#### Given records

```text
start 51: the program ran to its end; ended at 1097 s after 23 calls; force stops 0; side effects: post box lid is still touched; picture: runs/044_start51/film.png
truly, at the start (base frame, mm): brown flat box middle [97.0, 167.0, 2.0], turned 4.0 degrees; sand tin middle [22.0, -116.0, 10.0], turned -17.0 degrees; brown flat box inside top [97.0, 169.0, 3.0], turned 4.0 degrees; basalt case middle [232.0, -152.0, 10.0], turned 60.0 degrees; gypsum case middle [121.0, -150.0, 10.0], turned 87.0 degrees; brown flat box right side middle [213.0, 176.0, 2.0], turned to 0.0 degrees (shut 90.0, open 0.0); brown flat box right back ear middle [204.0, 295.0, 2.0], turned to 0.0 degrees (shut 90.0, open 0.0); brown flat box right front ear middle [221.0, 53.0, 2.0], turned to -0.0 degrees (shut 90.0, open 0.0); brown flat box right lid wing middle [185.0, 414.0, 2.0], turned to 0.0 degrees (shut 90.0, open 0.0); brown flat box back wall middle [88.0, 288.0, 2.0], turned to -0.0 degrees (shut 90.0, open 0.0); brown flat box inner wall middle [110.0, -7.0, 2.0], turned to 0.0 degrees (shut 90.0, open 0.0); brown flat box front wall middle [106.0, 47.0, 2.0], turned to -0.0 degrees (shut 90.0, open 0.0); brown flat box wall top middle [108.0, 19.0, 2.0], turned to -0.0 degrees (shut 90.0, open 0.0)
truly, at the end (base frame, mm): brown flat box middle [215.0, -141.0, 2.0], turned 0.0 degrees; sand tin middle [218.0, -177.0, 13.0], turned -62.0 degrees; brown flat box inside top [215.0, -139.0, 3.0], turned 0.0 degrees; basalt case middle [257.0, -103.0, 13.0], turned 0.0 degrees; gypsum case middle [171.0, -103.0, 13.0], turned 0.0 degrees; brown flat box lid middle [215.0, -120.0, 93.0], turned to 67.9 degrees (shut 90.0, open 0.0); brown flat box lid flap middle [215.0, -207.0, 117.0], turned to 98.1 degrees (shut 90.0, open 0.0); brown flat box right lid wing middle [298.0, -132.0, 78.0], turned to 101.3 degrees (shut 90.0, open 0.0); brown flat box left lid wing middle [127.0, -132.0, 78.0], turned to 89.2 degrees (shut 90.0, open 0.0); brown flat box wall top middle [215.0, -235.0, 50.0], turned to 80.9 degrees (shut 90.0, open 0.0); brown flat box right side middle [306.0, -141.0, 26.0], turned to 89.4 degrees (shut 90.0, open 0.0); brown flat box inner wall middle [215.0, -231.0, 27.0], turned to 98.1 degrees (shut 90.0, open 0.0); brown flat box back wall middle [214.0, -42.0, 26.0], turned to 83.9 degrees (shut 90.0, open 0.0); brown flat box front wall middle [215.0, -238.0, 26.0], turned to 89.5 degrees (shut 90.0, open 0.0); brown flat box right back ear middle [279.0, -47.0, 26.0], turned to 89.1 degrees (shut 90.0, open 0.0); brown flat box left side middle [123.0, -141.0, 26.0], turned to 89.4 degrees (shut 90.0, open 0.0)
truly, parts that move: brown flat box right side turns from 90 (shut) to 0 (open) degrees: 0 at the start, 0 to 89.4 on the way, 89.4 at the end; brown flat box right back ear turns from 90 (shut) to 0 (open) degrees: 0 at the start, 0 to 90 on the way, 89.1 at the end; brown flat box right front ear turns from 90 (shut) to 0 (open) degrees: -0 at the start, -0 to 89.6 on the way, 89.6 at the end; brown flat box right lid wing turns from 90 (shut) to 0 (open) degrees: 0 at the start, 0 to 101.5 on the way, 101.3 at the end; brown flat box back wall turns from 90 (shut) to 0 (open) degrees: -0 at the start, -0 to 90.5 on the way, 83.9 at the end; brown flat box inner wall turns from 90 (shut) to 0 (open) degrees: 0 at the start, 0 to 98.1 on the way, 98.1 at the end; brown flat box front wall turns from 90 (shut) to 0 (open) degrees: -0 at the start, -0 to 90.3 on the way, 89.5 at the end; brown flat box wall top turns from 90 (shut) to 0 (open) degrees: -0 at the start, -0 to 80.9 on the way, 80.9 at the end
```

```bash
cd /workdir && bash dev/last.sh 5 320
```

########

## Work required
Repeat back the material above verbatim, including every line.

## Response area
```text
start 51: the program ran to its end; ended at 1097 s after 23 calls; force stops 0; side effects: post box lid is still touched; picture: runs/044_start51/film.png
truly, at the start (base frame, mm): brown flat box middle [97.0, 167.0, 2.0], turned 4.0 degrees; sand tin middle [22.0, -116.0, 10.0], turned -17.0 degrees; brown flat box inside top [97.0, 169.0, 3.0], turned 4.0 degrees; basalt case middle [232.0, -152.0, 10.0], turned 60.0 degrees; gypsum case middle [121.0, -150.0, 10.0], turned 87.0 degrees; brown flat box right side middle [213.0, 176.0, 2.0], turned to 0.0 degrees (shut 90.0, open 0.0); brown flat box right back ear middle [204.0, 295.0, 2.0], turned to 0.0 degrees (shut 90.0, open 0.0); brown flat box right front ear middle [221.0, 53.0, 2.0], turned to -0.0 degrees (shut 90.0, open 0.0); brown flat box right lid wing middle [185.0, 414.0, 2.0], turned to 0.0 degrees (shut 90.0, open 0.0); brown flat box back wall middle [88.0, 288.0, 2.0], turned to -0.0 degrees (shut 90.0, open 0.0); brown flat box inner wall middle [110.0, -7.0, 2.0], turned to 0.0 degrees (shut 90.0, open 0.0); brown flat box front wall middle [106.0, 47.0, 2.0], turned to -0.0 degrees (shut 90.0, open 0.0); brown flat box wall top middle [108.0, 19.0, 2.0], turned to -0.0 degrees (shut 90.0, open 0.0)
truly, at the end (base frame, mm): brown flat box middle [215.0, -141.0, 2.0], turned 0.0 degrees; sand tin middle [218.0, -177.0, 13.0], turned -62.0 degrees; brown flat box inside top [215.0, -139.0, 3.0], turned 0.0 degrees; basalt case middle [257.0, -103.0, 13.0], turned 0.0 degrees; gypsum case middle [171.0, -103.0, 13.0], turned 0.0 degrees; brown flat box lid middle [215.0, -120.0, 93.0], turned to 67.9 degrees (shut 90.0, open 0.0); brown flat box lid flap middle [215.0, -207.0, 117.0], turned to 98.1 degrees (shut 90.0, open 0.0); brown flat box right lid wing middle [298.0, -132.0, 78.0], turned to 101.3 degrees (shut 90.0, open 0.0); brown flat box left lid wing middle [127.0, -132.0, 78.0], turned to 89.2 degrees (shut 90.0, open 0.0); brown flat box wall top middle [215.0, -235.0, 50.0], turned to 80.9 degrees (shut 90.0, open 0.0); brown flat box right side middle [306.0, -141.0, 26.0], turned to 89.4 degrees (shut 90.0, open 0.0); brown flat box inner wall middle [215.0, -231.0, 27.0], turned to 98.1 degrees (shut 90.0, open 0.0); brown flat box back wall middle [214.0, -42.0, 26.0], turned to 83.9 degrees (shut 90.0, open 0.0); brown flat box front wall middle [215.0, -238.0, 26.0], turned to 89.5 degrees (shut 90.0, open 0.0); brown flat box right back ear middle [279.0, -47.0, 26.0], turned to 89.1 degrees (shut 90.0, open 0.0); brown flat box left side middle [123.0, -141.0, 26.0], turned to 89.4 degrees (shut 90.0, open 0.0)
truly, parts that move: brown flat box right side turns from 90 (shut) to 0 (open) degrees: 0 at the start, 0 to 89.4 on the way, 89.4 at the end; brown flat box right back ear turns from 90 (shut) to 0 (open) degrees: 0 at the start, 0 to 90 on the way, 89.1 at the end; brown flat box right front ear turns from 90 (shut) to 0 (open) degrees: -0 at the start, -0 to 89.6 on the way, 89.6 at the end; brown flat box right lid wing turns from 90 (shut) to 0 (open) degrees: 0 at the start, 0 to 101.5 on the way, 101.3 at the end; brown flat box back wall turns from 90 (shut) to 0 (open) degrees: -0 at the start, -0 to 90.5 on the way, 83.9 at the end; brown flat box inner wall turns from 90 (shut) to 0 (open) degrees: 0 at the start, 0 to 98.1 on the way, 98.1 at the end; brown flat box front wall turns from 90 (shut) to 0 (open) degrees: -0 at the start, -0 to 90.3 on the way, 89.5 at the end; brown flat box wall top turns from 90 (shut) to 0 (open) degrees: -0 at the start, -0 to 80.9 on the way, 80.9 at the end
```

```bash
cd /workdir && bash dev/last.sh 5 320
```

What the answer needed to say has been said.